United States Code 18 U.S.C. § 922(g)(9)

Under 18 U.S.C. § 922(g)(9), persons convicted of misdemeanor domestic violence crimes are barredfrom possessing any firearm for life. Section 922(g)(9) establishes two exceptions under which the statute will no longer apply:

(1) “if the conviction has been expunged or set aside”;

or

(2) if the offender “has been pardoned or has had civil rights restored (if the law of the applicable jurisdiction provides for the loss of civil rights under such an offense).” 18 U.S.C. § 921(a)(33)(B)(ii).

History of United States Code 18 U.S.C. § 922(g)(9)

Originally passed to bar gun possession ONLY by those convicted of violent felonies, the law was amended and extended in 1996 to cover misdemeanor convictions of domestic violence.

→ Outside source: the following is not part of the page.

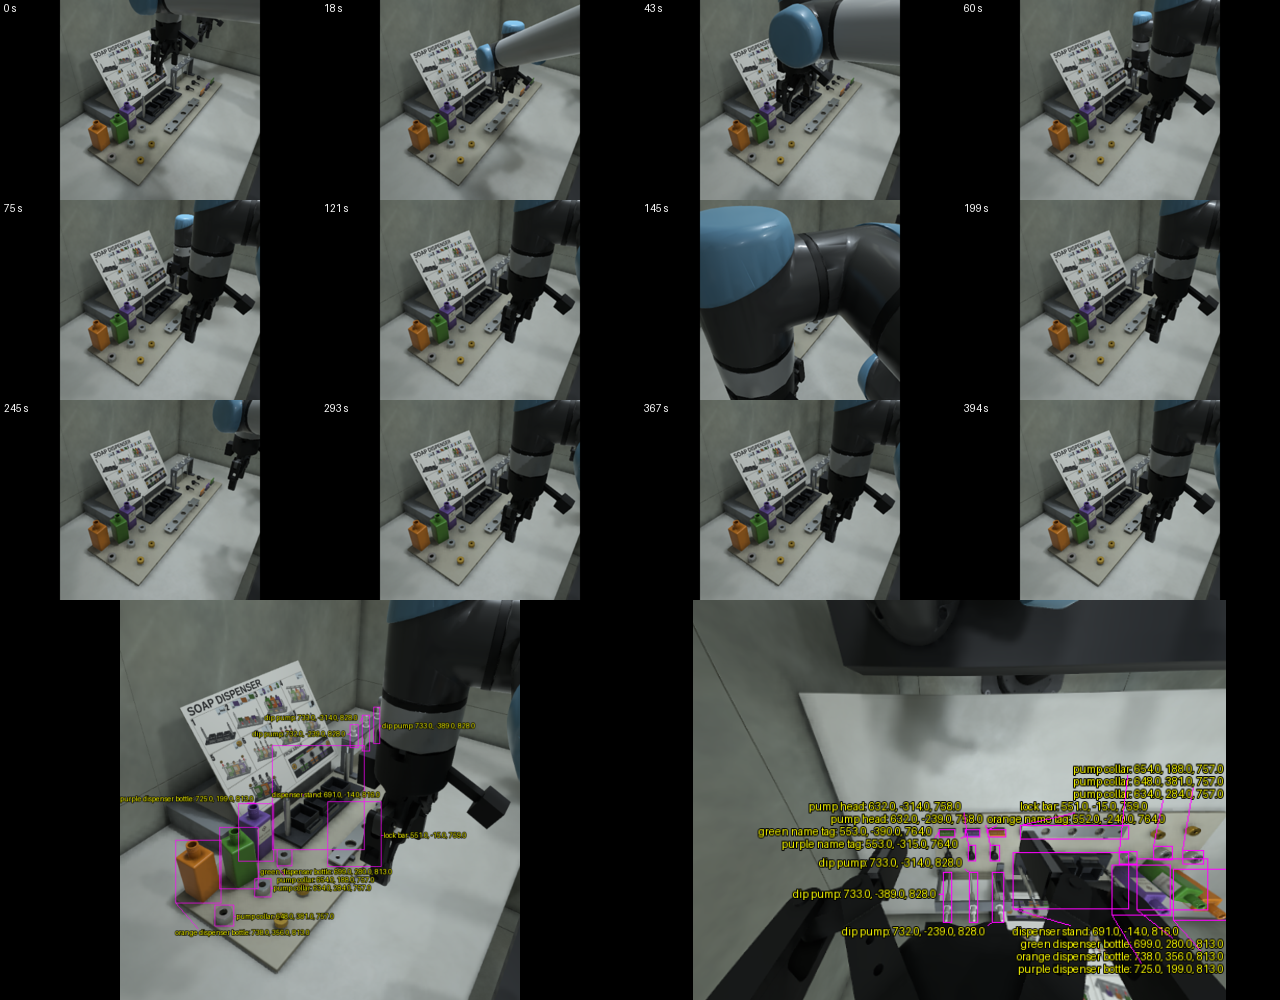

Unlike Colorado, which has no method to seal – expunge a misdemeanor state conviction for a domestic violence “tagged” crime, Californians can get their convictions erased after they have completed their sentences AND persuaded the courts that they have “lived an honest and upright life” for a sufficient period of time.

The Facts of Chovan Are Simple and Familiar

The federal domestic violence gun ban was challenged by a San Diego man, Daniel Chovan, who was convicted in 1996 of assaulting his girlfriend in their mutual home. After more than a decade he attempted to buy a gun and was denied the right. Later, a new dv “complaint” was filed against him, the police went to investigate and they found several guns which they seized from his home.  He appealed.

Another case, decided in a 2008 U.S. Supreme Court ruling, held that “law-abiding, responsible citizens” have a constitutional right to possess and use guns in the home for self-defense. In that case, District of Columbia v. Heller, the U.S. Supreme Court held that the Second Amendment protects a responsible, law-abiding citizen’s right to possess an operable handgun in the home for self-defense.

The Holding Of Chovan And The Damage It Has Done To Second (2d) Amendment Rights

In a lengthy and complex decision, the Ninth Circuit Court of Appeals held, post Heller, that even a one-time perpetrator of domestic violence may no longer be considered the type of “law-abiding, responsible citizen” entitled to possess guns, based on evidence presented by the government.

The Court relied on “studies” showing that those who are considered “domestic abusers” have high rates of re-offending and often use firearms when committing their crimes and that if an invidual has been convicted of misdemeanor domestic violence assault, he or she is” likely to commit acts of domestic violence again and that, if they do so with a gun, the risk of death to the victim is significantly increased.’

A Colorado Criminal Lawyer’s View – H. Michael’s Take

Criminal attorneys in Denver, Colorado, have been criticizing the decision. This criminal lawyer in Denver believes that a federal lifetime ban on gun ownership for domestic violence misdemeanants violates the Second Amendment and that the Chovan court’s decision flies in the face of the Heller decision.

It is well known to experienced criminal attorney’s in Colorado and across the nation that when estranged wives and girlfriends call the police alleging threats of domestic violence- they are many tines false and motivated solely for reasons of vindictiveness.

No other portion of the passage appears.